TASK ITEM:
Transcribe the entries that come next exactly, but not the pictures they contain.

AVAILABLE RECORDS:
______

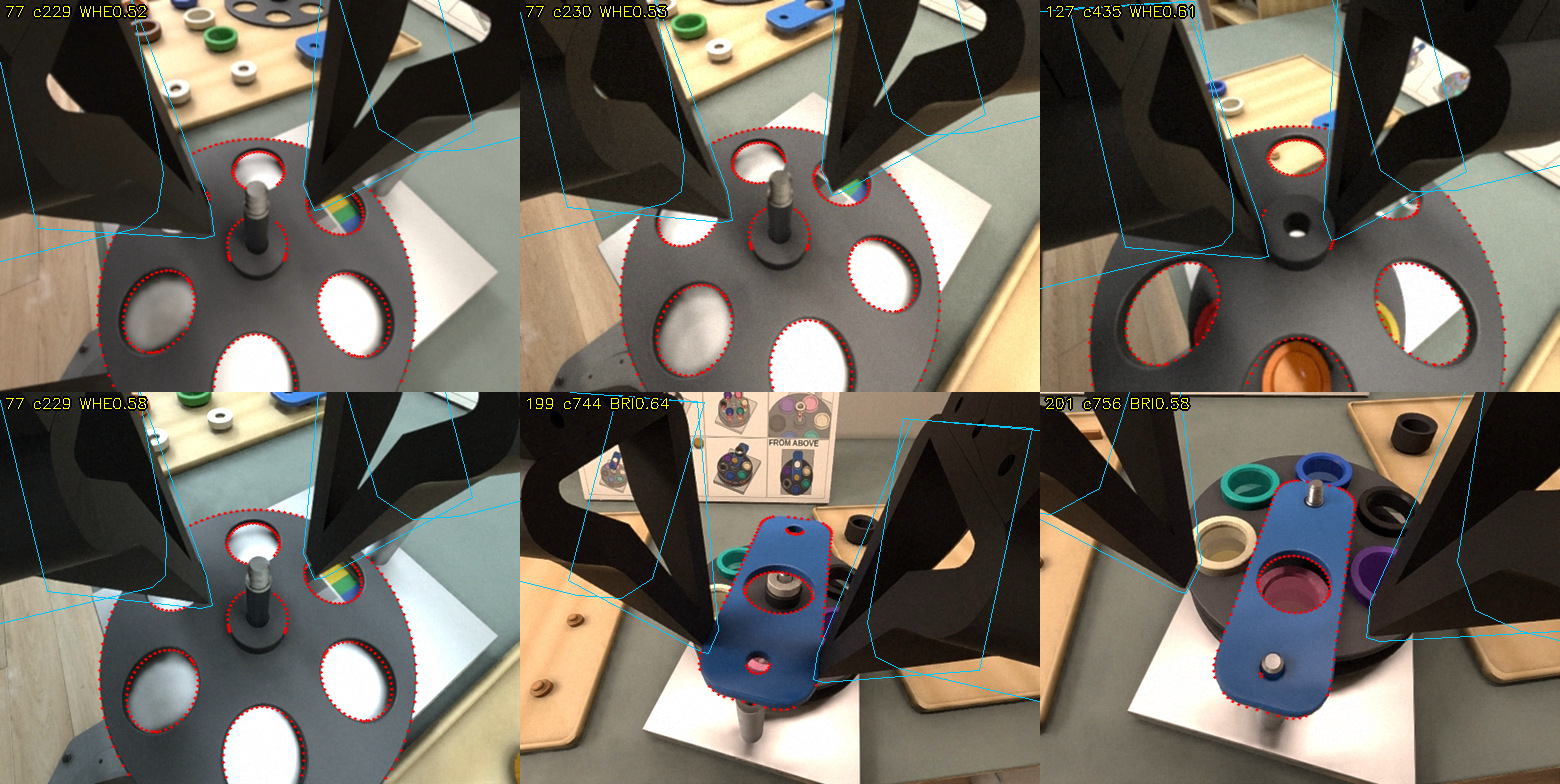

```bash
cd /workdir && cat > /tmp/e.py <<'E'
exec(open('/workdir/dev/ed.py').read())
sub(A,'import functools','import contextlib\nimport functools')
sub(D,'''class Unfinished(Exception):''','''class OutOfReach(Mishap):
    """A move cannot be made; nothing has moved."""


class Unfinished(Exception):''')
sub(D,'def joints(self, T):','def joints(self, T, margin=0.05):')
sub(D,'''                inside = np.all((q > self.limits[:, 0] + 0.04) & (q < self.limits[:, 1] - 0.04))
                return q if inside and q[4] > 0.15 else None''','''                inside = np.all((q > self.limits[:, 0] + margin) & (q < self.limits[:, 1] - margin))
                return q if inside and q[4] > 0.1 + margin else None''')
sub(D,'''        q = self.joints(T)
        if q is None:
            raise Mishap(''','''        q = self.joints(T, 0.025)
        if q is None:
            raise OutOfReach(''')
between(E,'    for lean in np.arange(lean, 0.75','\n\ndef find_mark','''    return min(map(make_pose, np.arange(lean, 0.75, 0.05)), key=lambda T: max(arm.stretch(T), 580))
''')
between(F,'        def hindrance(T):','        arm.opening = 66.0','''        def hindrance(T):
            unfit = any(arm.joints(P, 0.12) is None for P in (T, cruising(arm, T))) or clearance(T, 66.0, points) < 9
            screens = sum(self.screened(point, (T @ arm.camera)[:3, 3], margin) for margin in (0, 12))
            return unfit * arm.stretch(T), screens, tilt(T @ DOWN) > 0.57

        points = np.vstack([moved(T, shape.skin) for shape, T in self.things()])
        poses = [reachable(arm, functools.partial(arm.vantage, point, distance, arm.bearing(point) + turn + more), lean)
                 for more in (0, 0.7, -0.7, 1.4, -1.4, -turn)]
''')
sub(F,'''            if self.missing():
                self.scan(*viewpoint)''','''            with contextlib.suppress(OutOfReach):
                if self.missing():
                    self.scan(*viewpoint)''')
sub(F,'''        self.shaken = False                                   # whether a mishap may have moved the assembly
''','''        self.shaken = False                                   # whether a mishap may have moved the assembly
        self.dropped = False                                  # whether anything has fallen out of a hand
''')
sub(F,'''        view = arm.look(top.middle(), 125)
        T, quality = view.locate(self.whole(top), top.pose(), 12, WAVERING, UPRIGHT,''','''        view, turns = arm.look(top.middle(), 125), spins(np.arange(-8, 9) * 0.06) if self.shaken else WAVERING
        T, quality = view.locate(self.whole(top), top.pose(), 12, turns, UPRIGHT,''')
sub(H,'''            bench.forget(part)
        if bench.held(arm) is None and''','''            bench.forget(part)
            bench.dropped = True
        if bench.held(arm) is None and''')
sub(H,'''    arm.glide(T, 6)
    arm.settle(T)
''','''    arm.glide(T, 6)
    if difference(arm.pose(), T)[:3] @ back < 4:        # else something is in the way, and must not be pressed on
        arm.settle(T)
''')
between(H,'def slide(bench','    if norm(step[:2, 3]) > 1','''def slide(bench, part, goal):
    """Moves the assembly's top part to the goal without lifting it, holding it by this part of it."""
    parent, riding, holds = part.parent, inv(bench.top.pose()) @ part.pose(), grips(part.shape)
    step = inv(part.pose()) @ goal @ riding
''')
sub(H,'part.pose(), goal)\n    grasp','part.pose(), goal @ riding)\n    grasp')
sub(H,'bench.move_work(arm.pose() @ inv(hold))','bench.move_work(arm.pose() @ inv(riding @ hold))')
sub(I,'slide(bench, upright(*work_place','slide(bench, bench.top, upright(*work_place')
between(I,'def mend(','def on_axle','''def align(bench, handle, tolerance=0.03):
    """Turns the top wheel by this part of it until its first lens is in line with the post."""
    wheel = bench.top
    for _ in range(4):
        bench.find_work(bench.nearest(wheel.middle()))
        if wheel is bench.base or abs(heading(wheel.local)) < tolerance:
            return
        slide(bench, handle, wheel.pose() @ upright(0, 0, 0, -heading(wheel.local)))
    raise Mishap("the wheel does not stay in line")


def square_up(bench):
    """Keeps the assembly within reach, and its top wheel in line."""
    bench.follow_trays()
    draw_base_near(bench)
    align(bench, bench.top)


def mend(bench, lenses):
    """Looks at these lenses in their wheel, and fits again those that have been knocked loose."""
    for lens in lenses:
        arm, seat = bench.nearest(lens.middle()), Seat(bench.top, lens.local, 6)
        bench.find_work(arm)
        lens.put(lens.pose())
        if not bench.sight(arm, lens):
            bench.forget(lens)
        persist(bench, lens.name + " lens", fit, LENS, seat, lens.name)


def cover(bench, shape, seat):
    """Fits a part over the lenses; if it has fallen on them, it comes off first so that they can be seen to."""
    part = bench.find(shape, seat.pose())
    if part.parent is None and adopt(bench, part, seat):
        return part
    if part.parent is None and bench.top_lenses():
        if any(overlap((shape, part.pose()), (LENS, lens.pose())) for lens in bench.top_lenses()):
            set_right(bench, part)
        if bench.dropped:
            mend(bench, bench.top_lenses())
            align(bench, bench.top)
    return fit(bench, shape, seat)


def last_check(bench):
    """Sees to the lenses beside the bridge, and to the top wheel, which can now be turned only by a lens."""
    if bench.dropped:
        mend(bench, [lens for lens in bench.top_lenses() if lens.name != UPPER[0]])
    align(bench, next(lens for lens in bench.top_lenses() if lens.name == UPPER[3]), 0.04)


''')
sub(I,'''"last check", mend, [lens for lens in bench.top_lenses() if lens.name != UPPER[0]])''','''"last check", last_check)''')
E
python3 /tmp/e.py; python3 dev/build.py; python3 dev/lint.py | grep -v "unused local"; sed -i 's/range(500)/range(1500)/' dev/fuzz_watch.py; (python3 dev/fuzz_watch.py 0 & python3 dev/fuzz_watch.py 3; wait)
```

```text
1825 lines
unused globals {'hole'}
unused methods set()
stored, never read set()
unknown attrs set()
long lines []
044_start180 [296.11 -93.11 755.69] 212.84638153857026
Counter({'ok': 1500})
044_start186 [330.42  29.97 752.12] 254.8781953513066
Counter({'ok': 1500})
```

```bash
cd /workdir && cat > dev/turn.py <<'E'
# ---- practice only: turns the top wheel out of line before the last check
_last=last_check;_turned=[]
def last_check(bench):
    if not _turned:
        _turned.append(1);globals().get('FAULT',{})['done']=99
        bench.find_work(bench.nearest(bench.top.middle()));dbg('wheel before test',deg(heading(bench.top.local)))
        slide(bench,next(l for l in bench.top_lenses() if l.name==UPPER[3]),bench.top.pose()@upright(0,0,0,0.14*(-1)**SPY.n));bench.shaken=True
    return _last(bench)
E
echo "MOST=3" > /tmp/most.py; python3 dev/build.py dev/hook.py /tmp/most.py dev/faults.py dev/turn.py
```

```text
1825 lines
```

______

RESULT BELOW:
```bash
cd /workdir && cat > /tmp/e.py <<'E'
exec(open('/workdir/dev/ed.py').read())
sub(A,'import functools','import contextlib\nimport functools')
sub(D,'''class Unfinished(Exception):''','''class OutOfReach(Mishap):
    """A move cannot be made; nothing has moved."""


class Unfinished(Exception):''')
sub(D,'def joints(self, T):','def joints(self, T, margin=0.05):')
sub(D,'''                inside = np.all((q > self.limits[:, 0] + 0.04) & (q < self.limits[:, 1] - 0.04))
                return q if inside and q[4] > 0.15 else None''','''                inside = np.all((q > self.limits[:, 0] + margin) & (q < self.limits[:, 1] - margin))
                return q if inside and q[4] > 0.1 + margin else None''')
sub(D,'''        q = self.joints(T)
        if q is None:
            raise Mishap(''','''        q = self.joints(T, 0.025)
        if q is None:
            raise OutOfReach(''')
between(E,'    for lean in np.arange(lean, 0.75','\n\ndef find_mark','''    return min(map(make_pose, np.arange(lean, 0.75, 0.05)), key=lambda T: max(arm.stretch(T), 580))
''')
between(F,'        def hindrance(T):','        arm.opening = 66.0','''        def hindrance(T):
            unfit = any(arm.joints(P, 0.12) is None for P in (T, cruising(arm, T))) or clearance(T, 66.0, points) < 9
            screens = sum(self.screened(point, (T @ arm.camera)[:3, 3], margin) for margin in (0, 12))
            return unfit * arm.stretch(T), screens, tilt(T @ DOWN) > 0.57

        points = np.vstack([moved(T, shape.skin) for shape, T in self.things()])
        poses = [reachable(arm, functools.partial(arm.vantage, point, distance, arm.bearing(point) + turn + more), lean)
                 for more in (0, 0.7, -0.7, 1.4, -1.4, -turn)]
''')
sub(F,'''            if self.missing():
                self.scan(*viewpoint)''','''            with contextlib.suppress(OutOfReach):
                if self.missing():
                    self.scan(*viewpoint)''')
sub(F,'''        self.shaken = False                                   # whether a mishap may have moved the assembly
''','''        self.shaken = False                                   # whether a mishap may have moved the assembly
        self.dropped = False                                  # whether anything has fallen out of a hand
''')
sub(F,'''        view = arm.look(top.middle(), 125)
        T, quality = view.locate(self.whole(top), top.pose(), 12, WAVERING, UPRIGHT,''','''        view, turns = arm.look(top.middle(), 125), spins(np.arange(-8, 9) * 0.06) if self.shaken else WAVERING
        T, quality = view.locate(self.whole(top), top.pose(), 12, turns, UPRIGHT,''')
sub(H,'''            bench.forget(part)
        if bench.held(arm) is None and''','''            bench.forget(part)
            bench.dropped = True
        if bench.held(arm) is None and''')
sub(H,'''    arm.glide(T, 6)
    arm.settle(T)
''','''    arm.glide(T, 6)
    if difference(arm.pose(), T)[:3] @ back < 4:        # else something is in the way, and must not be pressed on
        arm.settle(T)
''')
between(H,'def slide(bench','    if norm(step[:2, 3]) > 1','''def slide(bench, part, goal):
    """Moves the assembly's top part to the goal without lifting it, holding it by this part of it."""
    parent, riding, holds = part.parent, inv(bench.top.pose()) @ part.pose(), grips(part.shape)
    step = inv(part.pose()) @ goal @ riding
''')
sub(H,'part.pose(), goal)\n    grasp','part.pose(), goal @ riding)\n    grasp')
sub(H,'bench.move_work(arm.pose() @ inv(hold))','bench.move_work(arm.pose() @ inv(riding @ hold))')
sub(I,'slide(bench, upright(*work_place','slide(bench, bench.top, upright(*work_place')
between(I,'def mend(','def on_axle','''def align(bench, handle, tolerance=0.03):
    """Turns the top wheel by this part of it until its first lens is in line with the post."""
    wheel = bench.top
    for _ in range(4):
        bench.find_work(bench.nearest(wheel.middle()))
        if wheel is bench.base or abs(heading(wheel.local)) < tolerance:
            return
        slide(bench, handle, wheel.pose() @ upright(0, 0, 0, -heading(wheel.local)))
    raise Mishap("the wheel does not stay in line")


def square_up(bench):
    """Keeps the assembly within reach, and its top wheel in line."""
    bench.follow_trays()
    draw_base_near(bench)
    align(bench, bench.top)


def mend(bench, lenses):
    """Looks at these lenses in their wheel, and fits again those that have been knocked loose."""
    for lens in lenses:
        arm, seat = bench.nearest(lens.middle()), Seat(bench.top, lens.local, 6)
        bench.find_work(arm)
        lens.put(lens.pose())
        if not bench.sight(arm, lens):
            bench.forget(lens)
        persist(bench, lens.name + " lens", fit, LENS, seat, lens.name)


def cover(bench, shape, seat):
    """Fits a part over the lenses; if it has fallen on them, it comes off first so that they can be seen to."""
    part = bench.find(shape, seat.pose())
    if part.parent is None and adopt(bench, part, seat):
        return part
    if part.parent is None and bench.top_lenses():
        if any(overlap((shape, part.pose()), (LENS, lens.pose())) for lens in bench.top_lenses()):
            set_right(bench, part)
        if bench.dropped:
            mend(bench, bench.top_lenses())
            align(bench, bench.top)
    return fit(bench, shape, seat)


def last_check(bench):
    """Sees to the lenses beside the bridge, and to the top wheel, which can now be turned only by a lens."""
    if bench.dropped:
        mend(bench, [lens for lens in bench.top_lenses() if lens.name != UPPER[0]])
    align(bench, next(lens for lens in bench.top_lenses() if lens.name == UPPER[3]), 0.04)


''')
sub(I,'''"last check", mend, [lens for lens in bench.top_lenses() if lens.name != UPPER[0]])''','''"last check", last_check)''')
E
python3 /tmp/e.py; python3 dev/build.py; python3 dev/lint.py | grep -v "unused local"; sed -i 's/range(500)/range(1500)/' dev/fuzz_watch.py; (python3 dev/fuzz_watch.py 0 & python3 dev/fuzz_watch.py 3; wait)
```

```text
1825 lines
unused globals {'hole'}
unused methods set()
stored, never read set()
unknown attrs set()
long lines []
044_start180 [296.11 -93.11 755.69] 212.84638153857026
Counter({'ok': 1500})
044_start186 [330.42  29.97 752.12] 254.8781953513066
Counter({'ok': 1500})
```

```bash
cd /workdir && cat > dev/turn.py <<'E'
# ---- practice only: turns the top wheel out of line before the last check
_last=last_check;_turned=[]
def last_check(bench):
    if not _turned:
        _turned.append(1);globals().get('FAULT',{})['done']=99
        bench.find_work(bench.nearest(bench.top.middle()));dbg('wheel before test',deg(heading(bench.top.local)))
        slide(bench,next(l for l in bench.top_lenses() if l.name==UPPER[3]),bench.top.pose()@upright(0,0,0,0.14*(-1)**SPY.n));bench.shaken=True
    return _last(bench)
E
echo "MOST=3" > /tmp/most.py; python3 dev/build.py dev/hook.py /tmp/most.py dev/faults.py dev/turn.py
```

```text
1825 lines
```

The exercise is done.